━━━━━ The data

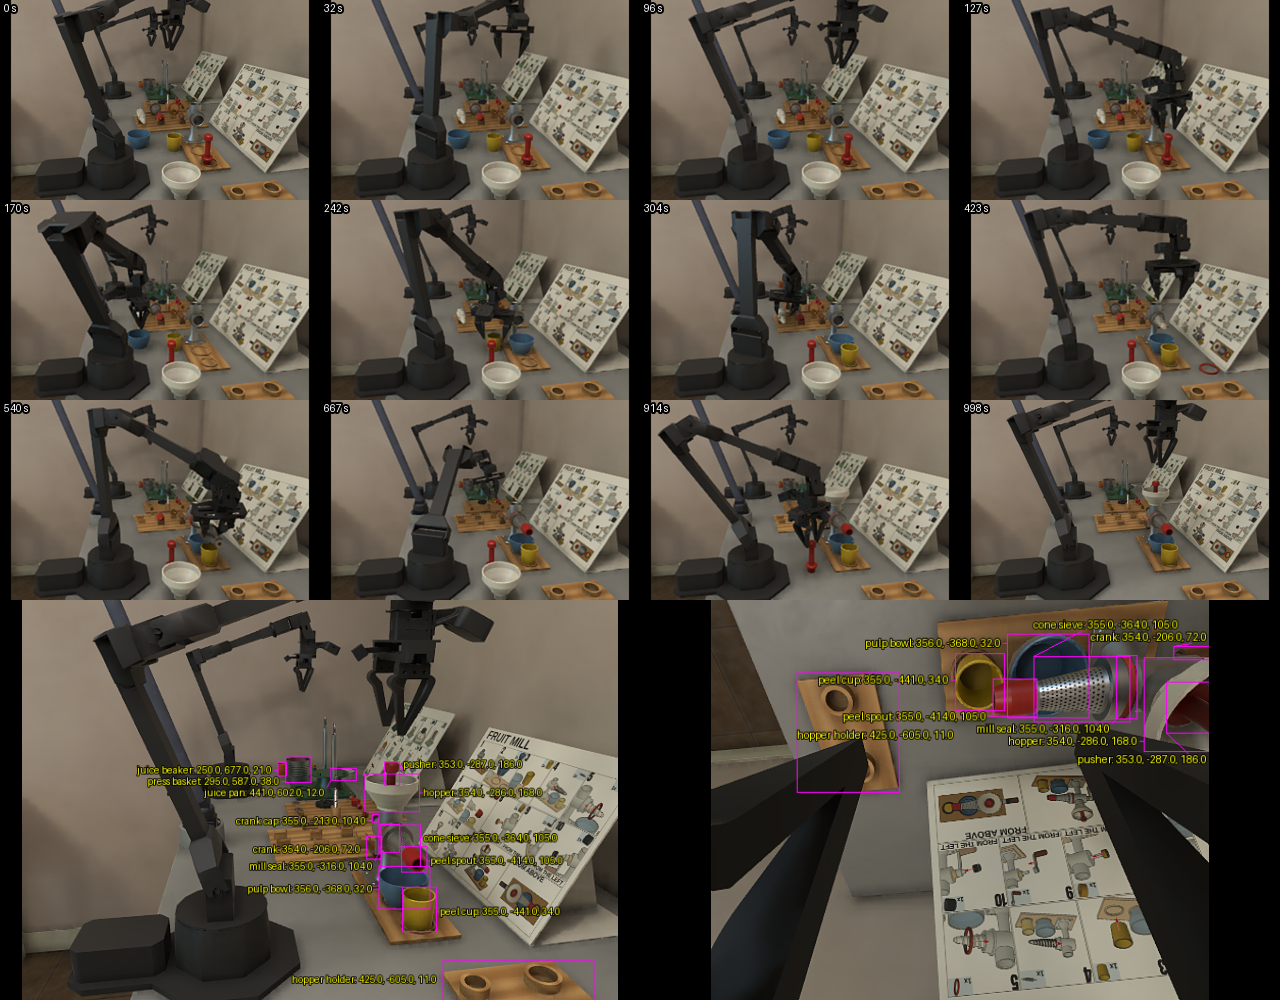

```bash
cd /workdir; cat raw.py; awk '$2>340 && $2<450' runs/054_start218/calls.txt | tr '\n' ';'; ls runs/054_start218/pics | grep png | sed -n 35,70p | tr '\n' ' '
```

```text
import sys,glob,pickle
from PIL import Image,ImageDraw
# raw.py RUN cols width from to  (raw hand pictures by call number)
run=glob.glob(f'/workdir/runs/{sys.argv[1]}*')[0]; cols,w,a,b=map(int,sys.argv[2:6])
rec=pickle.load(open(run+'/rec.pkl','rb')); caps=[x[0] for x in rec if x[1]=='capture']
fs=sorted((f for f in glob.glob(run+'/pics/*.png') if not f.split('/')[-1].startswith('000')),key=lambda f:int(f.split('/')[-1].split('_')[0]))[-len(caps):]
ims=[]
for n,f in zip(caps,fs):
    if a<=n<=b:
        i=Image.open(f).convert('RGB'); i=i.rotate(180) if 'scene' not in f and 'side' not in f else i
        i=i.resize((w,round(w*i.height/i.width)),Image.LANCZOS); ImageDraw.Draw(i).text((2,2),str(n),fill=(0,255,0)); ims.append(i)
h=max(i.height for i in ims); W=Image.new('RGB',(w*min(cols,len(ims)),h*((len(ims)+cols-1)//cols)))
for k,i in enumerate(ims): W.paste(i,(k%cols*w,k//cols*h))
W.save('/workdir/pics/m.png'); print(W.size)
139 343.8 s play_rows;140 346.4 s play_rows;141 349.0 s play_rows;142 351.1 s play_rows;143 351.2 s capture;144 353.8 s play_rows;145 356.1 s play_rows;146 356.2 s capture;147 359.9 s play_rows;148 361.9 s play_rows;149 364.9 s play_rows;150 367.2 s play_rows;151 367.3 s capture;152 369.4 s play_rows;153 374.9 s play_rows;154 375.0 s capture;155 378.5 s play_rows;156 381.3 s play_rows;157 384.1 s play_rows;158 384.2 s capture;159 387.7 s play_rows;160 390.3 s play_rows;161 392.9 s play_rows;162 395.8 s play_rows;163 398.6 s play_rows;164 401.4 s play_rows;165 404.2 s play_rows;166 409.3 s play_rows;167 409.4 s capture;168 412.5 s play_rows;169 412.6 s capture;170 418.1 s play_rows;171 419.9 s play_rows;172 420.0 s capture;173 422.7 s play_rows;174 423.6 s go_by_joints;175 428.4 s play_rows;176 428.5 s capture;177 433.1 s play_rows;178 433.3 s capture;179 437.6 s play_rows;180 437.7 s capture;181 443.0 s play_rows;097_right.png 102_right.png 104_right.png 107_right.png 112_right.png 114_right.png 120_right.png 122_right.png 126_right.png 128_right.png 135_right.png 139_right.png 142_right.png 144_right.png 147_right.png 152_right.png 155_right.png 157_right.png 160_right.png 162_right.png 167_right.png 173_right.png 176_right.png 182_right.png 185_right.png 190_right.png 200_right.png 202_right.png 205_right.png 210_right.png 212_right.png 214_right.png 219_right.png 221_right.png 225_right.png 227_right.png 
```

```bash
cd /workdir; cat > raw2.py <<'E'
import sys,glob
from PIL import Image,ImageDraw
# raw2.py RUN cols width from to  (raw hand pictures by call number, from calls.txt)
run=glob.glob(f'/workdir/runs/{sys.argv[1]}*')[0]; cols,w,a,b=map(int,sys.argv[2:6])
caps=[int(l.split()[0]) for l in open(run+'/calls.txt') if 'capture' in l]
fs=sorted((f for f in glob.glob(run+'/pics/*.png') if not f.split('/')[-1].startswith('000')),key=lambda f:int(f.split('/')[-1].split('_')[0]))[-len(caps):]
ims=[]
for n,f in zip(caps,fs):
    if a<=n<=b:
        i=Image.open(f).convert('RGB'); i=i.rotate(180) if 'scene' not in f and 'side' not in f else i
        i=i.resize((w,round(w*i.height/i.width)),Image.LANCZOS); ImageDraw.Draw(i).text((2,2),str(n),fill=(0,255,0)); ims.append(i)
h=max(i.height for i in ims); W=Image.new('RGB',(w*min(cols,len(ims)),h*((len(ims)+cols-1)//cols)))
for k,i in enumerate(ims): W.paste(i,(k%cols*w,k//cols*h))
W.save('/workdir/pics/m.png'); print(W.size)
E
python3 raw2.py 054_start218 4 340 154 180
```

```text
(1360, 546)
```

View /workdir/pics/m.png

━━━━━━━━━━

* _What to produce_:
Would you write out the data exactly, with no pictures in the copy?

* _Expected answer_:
```bash
cd /workdir; cat raw.py; awk '$2>340 && $2<450' runs/054_start218/calls.txt | tr '\n' ';'; ls runs/054_start218/pics | grep png | sed -n 35,70p | tr '\n' ' '
```

```text
import sys,glob,pickle
from PIL import Image,ImageDraw
# raw.py RUN cols width from to  (raw hand pictures by call number)
run=glob.glob(f'/workdir/runs/{sys.argv[1]}*')[0]; cols,w,a,b=map(int,sys.argv[2:6])
rec=pickle.load(open(run+'/rec.pkl','rb')); caps=[x[0] for x in rec if x[1]=='capture']
fs=sorted((f for f in glob.glob(run+'/pics/*.png') if not f.split('/')[-1].startswith('000')),key=lambda f:int(f.split('/')[-1].split('_')[0]))[-len(caps):]
ims=[]
for n,f in zip(caps,fs):
    if a<=n<=b:
        i=Image.open(f).convert('RGB'); i=i.rotate(180) if 'scene' not in f and 'side' not in f else i
        i=i.resize((w,round(w*i.height/i.width)),Image.LANCZOS); ImageDraw.Draw(i).text((2,2),str(n),fill=(0,255,0)); ims.append(i)
h=max(i.height for i in ims); W=Image.new('RGB',(w*min(cols,len(ims)),h*((len(ims)+cols-1)//cols)))
for k,i in enumerate(ims): W.paste(i,(k%cols*w,k//cols*h))
W.save('/workdir/pics/m.png'); print(W.size)
139 343.8 s play_rows;140 346.4 s play_rows;141 349.0 s play_rows;142 351.1 s play_rows;143 351.2 s capture;144 353.8 s play_rows;145 356.1 s play_rows;146 356.2 s capture;147 359.9 s play_rows;148 361.9 s play_rows;149 364.9 s play_rows;150 367.2 s play_rows;151 367.3 s capture;152 369.4 s play_rows;153 374.9 s play_rows;154 375.0 s capture;155 378.5 s play_rows;156 381.3 s play_rows;157 384.1 s play_rows;158 384.2 s capture;159 387.7 s play_rows;160 390.3 s play_rows;161 392.9 s play_rows;162 395.8 s play_rows;163 398.6 s play_rows;164 401.4 s play_rows;165 404.2 s play_rows;166 409.3 s play_rows;167 409.4 s capture;168 412.5 s play_rows;169 412.6 s capture;170 418.1 s play_rows;171 419.9 s play_rows;172 420.0 s capture;173 422.7 s play_rows;174 423.6 s go_by_joints;175 428.4 s play_rows;176 428.5 s capture;177 433.1 s play_rows;178 433.3 s capture;179 437.6 s play_rows;180 437.7 s capture;181 443.0 s play_rows;097_right.png 102_right.png 104_right.png 107_right.png 112_right.png 114_right.png 120_right.png 122_right.png 126_right.png 128_right.png 135_right.png 139_right.png 142_right.png 144_right.png 147_right.png 152_right.png 155_right.png 157_right.png 160_right.png 162_right.png 167_right.png 173_right.png 176_right.png 182_right.png 185_right.png 190_right.png 200_right.png 202_right.png 205_right.png 210_right.png 212_right.png 214_right.png 219_right.png 221_right.png 225_right.png 227_right.png 
```

```bash
cd /workdir; cat > raw2.py <<'E'
import sys,glob
from PIL import Image,ImageDraw
# raw2.py RUN cols width from to  (raw hand pictures by call number, from calls.txt)
run=glob.glob(f'/workdir/runs/{sys.argv[1]}*')[0]; cols,w,a,b=map(int,sys.argv[2:6])
caps=[int(l.split()[0]) for l in open(run+'/calls.txt') if 'capture' in l]
fs=sorted((f for f in glob.glob(run+'/pics/*.png') if not f.split('/')[-1].startswith('000')),key=lambda f:int(f.split('/')[-1].split('_')[0]))[-len(caps):]
ims=[]
for n,f in zip(caps,fs):
    if a<=n<=b:
        i=Image.open(f).convert('RGB'); i=i.rotate(180) if 'scene' not in f and 'side' not in f else i
        i=i.resize((w,round(w*i.height/i.width)),Image.LANCZOS); ImageDraw.Draw(i).text((2,2),str(n),fill=(0,255,0)); ims.append(i)
h=max(i.height for i in ims); W=Image.new('RGB',(w*min(cols,len(ims)),h*((len(ims)+cols-1)//cols)))
for k,i in enumerate(ims): W.paste(i,(k%cols*w,k//cols*h))
W.save('/workdir/pics/m.png'); print(W.size)
E
python3 raw2.py 054_start218 4 340 154 180
```

```text
(1360, 546)
```

View /workdir/pics/m.png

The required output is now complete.